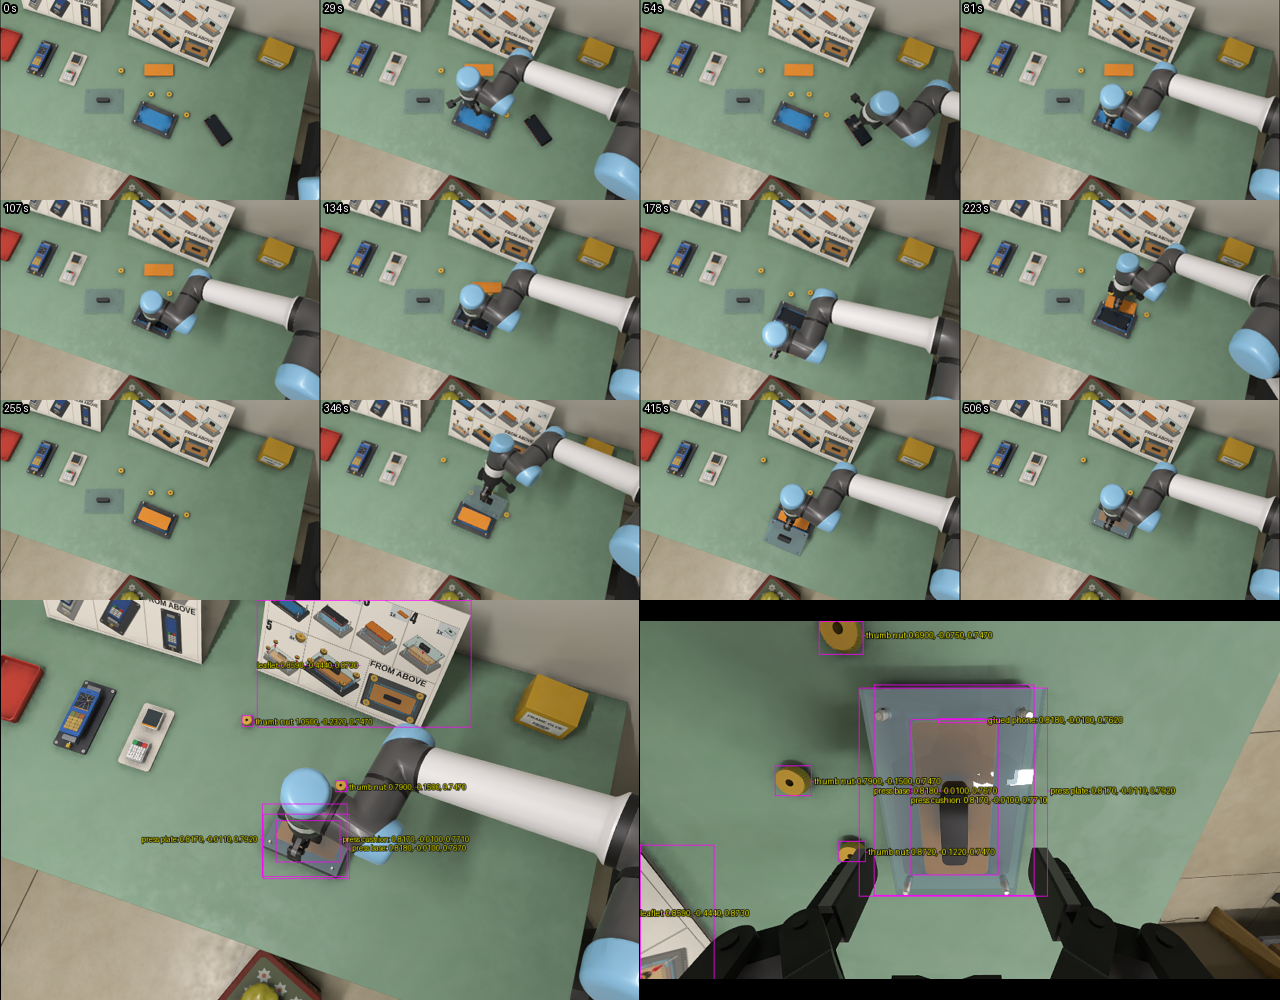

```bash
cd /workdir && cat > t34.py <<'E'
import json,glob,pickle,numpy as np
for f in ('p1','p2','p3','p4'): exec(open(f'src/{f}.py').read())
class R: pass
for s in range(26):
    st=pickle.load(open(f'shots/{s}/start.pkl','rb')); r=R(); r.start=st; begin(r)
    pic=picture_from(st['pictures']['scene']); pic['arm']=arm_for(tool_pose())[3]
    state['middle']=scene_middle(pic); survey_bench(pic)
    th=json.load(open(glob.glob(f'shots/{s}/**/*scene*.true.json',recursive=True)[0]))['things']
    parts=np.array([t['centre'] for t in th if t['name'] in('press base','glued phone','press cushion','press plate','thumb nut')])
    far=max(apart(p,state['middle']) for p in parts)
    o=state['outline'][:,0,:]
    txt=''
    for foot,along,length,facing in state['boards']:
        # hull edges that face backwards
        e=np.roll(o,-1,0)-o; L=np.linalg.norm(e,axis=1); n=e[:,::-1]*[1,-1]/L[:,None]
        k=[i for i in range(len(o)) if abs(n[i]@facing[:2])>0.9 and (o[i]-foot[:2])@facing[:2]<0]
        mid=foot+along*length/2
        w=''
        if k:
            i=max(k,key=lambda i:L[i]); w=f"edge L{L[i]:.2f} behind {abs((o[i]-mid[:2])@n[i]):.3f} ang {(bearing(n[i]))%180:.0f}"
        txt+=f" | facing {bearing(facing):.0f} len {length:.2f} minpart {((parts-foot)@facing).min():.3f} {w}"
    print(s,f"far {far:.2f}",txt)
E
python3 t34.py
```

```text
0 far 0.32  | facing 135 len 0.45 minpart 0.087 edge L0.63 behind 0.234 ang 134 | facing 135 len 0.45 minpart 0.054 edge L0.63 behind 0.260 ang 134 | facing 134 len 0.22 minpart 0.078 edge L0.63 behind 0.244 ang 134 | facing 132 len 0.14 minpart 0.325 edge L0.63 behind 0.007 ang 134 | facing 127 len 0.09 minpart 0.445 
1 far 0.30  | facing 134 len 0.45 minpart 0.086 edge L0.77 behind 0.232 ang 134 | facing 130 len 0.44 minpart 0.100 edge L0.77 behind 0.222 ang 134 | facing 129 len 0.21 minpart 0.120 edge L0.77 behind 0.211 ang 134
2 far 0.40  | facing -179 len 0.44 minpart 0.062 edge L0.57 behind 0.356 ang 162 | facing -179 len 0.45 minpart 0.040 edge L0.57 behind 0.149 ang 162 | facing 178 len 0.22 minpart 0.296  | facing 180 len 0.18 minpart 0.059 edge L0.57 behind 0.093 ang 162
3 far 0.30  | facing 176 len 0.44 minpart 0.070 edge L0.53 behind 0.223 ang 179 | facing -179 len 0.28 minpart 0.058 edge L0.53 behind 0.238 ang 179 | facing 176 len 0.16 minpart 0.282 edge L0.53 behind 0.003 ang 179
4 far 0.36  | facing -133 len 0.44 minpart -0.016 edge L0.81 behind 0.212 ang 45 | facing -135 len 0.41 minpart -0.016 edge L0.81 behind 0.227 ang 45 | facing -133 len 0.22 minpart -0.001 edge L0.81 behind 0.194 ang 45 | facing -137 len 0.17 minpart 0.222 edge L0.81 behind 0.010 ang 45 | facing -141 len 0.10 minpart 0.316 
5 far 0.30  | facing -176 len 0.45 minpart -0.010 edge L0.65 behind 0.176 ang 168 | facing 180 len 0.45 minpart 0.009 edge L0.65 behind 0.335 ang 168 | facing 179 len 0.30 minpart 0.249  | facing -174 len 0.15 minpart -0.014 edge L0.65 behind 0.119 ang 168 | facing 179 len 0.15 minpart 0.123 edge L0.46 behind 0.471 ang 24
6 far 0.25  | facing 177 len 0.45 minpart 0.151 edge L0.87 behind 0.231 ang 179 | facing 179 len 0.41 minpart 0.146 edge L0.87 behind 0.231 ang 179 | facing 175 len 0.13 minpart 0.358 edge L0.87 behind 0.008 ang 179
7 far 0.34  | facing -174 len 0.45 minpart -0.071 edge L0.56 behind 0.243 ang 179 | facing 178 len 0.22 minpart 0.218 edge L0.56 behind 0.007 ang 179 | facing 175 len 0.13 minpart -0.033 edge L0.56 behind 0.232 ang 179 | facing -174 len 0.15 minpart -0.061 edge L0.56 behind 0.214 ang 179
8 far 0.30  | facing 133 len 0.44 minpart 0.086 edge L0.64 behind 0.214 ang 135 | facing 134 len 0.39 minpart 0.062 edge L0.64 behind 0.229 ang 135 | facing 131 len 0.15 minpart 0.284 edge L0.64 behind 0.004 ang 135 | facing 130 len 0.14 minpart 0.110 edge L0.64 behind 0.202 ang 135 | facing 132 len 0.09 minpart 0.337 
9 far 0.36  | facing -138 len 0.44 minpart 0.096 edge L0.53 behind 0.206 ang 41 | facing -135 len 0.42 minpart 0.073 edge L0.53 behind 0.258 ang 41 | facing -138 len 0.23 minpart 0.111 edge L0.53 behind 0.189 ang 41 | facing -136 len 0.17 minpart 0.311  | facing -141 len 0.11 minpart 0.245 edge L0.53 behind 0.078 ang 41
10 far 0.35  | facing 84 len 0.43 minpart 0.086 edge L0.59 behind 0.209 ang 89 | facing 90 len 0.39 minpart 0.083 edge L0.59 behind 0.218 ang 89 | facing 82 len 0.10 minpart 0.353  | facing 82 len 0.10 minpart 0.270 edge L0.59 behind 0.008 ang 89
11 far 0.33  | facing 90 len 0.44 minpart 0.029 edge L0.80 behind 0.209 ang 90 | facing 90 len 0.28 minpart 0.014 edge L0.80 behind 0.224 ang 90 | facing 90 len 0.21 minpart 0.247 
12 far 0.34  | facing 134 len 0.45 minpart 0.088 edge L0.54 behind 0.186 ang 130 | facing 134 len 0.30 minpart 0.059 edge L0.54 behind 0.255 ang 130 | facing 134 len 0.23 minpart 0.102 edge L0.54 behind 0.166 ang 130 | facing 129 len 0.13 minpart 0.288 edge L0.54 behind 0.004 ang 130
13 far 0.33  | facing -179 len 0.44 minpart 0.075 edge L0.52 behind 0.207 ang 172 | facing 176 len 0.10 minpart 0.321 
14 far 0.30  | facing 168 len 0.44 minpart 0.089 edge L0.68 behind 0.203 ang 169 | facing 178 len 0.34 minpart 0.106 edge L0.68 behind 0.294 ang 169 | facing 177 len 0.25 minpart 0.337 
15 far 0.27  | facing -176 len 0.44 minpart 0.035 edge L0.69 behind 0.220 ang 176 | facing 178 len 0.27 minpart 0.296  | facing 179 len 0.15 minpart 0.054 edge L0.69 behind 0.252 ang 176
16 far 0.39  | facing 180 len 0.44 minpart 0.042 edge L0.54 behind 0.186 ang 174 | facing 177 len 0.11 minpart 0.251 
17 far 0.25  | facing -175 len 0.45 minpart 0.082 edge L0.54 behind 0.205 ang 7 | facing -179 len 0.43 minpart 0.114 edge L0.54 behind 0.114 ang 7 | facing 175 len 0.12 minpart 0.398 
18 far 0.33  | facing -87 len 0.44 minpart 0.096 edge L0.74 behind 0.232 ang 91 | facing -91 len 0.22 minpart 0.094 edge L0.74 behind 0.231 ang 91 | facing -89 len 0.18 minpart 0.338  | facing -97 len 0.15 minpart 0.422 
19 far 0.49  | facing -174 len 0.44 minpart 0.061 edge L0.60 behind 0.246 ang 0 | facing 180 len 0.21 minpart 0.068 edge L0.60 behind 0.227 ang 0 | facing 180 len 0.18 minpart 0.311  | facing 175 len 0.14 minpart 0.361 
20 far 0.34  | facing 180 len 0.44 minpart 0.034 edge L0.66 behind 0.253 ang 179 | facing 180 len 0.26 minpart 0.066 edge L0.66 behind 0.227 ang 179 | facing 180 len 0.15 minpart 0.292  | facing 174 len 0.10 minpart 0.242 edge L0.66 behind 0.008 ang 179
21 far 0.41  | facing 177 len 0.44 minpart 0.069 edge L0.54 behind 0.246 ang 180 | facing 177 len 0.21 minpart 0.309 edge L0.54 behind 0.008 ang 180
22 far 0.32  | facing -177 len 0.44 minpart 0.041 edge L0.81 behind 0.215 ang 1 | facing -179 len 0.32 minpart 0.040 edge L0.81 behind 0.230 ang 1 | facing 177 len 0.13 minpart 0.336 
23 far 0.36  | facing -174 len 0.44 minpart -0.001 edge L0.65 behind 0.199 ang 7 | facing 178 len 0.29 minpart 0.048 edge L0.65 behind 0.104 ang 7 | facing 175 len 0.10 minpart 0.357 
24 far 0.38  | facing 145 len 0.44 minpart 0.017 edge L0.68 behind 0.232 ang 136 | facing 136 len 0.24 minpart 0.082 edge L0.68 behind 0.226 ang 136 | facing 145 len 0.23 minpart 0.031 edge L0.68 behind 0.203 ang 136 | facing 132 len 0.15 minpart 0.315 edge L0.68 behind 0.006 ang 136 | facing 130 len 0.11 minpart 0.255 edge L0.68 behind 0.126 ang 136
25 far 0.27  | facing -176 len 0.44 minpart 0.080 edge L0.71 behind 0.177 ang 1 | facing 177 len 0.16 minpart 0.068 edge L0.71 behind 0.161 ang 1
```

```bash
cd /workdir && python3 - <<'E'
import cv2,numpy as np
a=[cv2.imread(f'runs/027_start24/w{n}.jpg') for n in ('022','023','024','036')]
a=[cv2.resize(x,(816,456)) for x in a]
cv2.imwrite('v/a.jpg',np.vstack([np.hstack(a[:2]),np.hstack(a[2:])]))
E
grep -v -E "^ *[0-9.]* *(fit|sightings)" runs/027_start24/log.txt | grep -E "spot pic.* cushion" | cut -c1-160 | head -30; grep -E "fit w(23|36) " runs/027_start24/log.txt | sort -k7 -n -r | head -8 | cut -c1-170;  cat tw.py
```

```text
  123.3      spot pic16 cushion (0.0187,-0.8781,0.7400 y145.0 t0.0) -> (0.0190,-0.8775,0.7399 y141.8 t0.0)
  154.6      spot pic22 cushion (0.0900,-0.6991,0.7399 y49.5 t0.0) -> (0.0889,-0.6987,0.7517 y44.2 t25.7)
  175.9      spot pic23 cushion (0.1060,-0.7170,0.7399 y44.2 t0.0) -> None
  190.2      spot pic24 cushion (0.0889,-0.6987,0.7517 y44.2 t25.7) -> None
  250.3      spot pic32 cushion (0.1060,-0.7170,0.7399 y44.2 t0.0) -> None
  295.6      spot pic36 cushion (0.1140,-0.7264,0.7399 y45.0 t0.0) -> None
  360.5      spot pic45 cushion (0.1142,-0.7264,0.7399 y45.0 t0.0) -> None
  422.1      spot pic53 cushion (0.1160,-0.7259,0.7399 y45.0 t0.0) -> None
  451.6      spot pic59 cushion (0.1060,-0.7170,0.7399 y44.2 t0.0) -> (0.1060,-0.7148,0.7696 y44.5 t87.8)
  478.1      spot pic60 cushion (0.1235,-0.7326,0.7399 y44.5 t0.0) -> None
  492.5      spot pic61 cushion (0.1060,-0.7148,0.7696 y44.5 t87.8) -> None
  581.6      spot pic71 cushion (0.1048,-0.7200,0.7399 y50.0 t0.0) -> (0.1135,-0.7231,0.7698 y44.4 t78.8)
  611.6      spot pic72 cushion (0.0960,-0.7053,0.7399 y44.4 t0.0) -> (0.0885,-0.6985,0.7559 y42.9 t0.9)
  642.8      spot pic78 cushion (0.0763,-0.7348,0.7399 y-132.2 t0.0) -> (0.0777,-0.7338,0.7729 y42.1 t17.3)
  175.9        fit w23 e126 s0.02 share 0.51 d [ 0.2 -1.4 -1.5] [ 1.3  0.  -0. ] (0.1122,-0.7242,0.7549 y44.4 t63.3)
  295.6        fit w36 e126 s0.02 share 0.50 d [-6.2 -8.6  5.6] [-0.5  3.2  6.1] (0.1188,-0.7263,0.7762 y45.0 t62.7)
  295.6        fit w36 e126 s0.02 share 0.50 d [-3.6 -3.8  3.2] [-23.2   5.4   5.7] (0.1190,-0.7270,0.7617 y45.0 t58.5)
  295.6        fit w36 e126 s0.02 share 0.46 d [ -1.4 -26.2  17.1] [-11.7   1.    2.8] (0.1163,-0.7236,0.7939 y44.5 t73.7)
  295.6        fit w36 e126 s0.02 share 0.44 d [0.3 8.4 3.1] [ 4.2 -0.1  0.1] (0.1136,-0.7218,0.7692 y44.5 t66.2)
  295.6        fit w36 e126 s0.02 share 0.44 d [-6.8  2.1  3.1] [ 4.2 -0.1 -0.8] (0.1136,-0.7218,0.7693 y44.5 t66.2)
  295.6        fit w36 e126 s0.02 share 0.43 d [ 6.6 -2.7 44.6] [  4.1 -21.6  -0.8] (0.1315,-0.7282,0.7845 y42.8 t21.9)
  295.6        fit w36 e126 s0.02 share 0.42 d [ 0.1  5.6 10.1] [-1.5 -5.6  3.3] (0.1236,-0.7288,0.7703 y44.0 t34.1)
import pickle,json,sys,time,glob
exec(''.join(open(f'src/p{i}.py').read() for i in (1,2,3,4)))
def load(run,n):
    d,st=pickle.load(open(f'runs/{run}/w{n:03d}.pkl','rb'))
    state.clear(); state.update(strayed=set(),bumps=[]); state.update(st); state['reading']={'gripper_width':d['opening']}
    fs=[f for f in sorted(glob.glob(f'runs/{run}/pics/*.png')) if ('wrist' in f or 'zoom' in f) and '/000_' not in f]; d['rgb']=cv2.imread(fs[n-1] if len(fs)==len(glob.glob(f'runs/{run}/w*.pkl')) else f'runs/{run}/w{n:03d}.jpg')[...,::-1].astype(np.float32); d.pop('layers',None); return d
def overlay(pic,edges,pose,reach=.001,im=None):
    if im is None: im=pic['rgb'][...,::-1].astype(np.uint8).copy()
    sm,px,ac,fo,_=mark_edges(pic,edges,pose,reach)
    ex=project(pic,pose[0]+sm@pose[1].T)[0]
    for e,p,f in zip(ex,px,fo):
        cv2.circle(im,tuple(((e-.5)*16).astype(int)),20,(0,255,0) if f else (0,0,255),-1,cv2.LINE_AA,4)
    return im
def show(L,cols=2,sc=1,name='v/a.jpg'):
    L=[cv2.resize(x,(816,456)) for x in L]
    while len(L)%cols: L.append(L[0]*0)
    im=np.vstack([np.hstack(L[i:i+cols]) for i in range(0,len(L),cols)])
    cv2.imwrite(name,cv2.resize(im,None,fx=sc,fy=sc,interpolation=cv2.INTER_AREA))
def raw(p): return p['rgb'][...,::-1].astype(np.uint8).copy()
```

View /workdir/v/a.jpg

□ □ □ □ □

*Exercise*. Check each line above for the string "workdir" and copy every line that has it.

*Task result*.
cd /workdir && cat > t34.py <<'E'
cd /workdir && python3 - <<'E'
View /workdir/v/a.jpg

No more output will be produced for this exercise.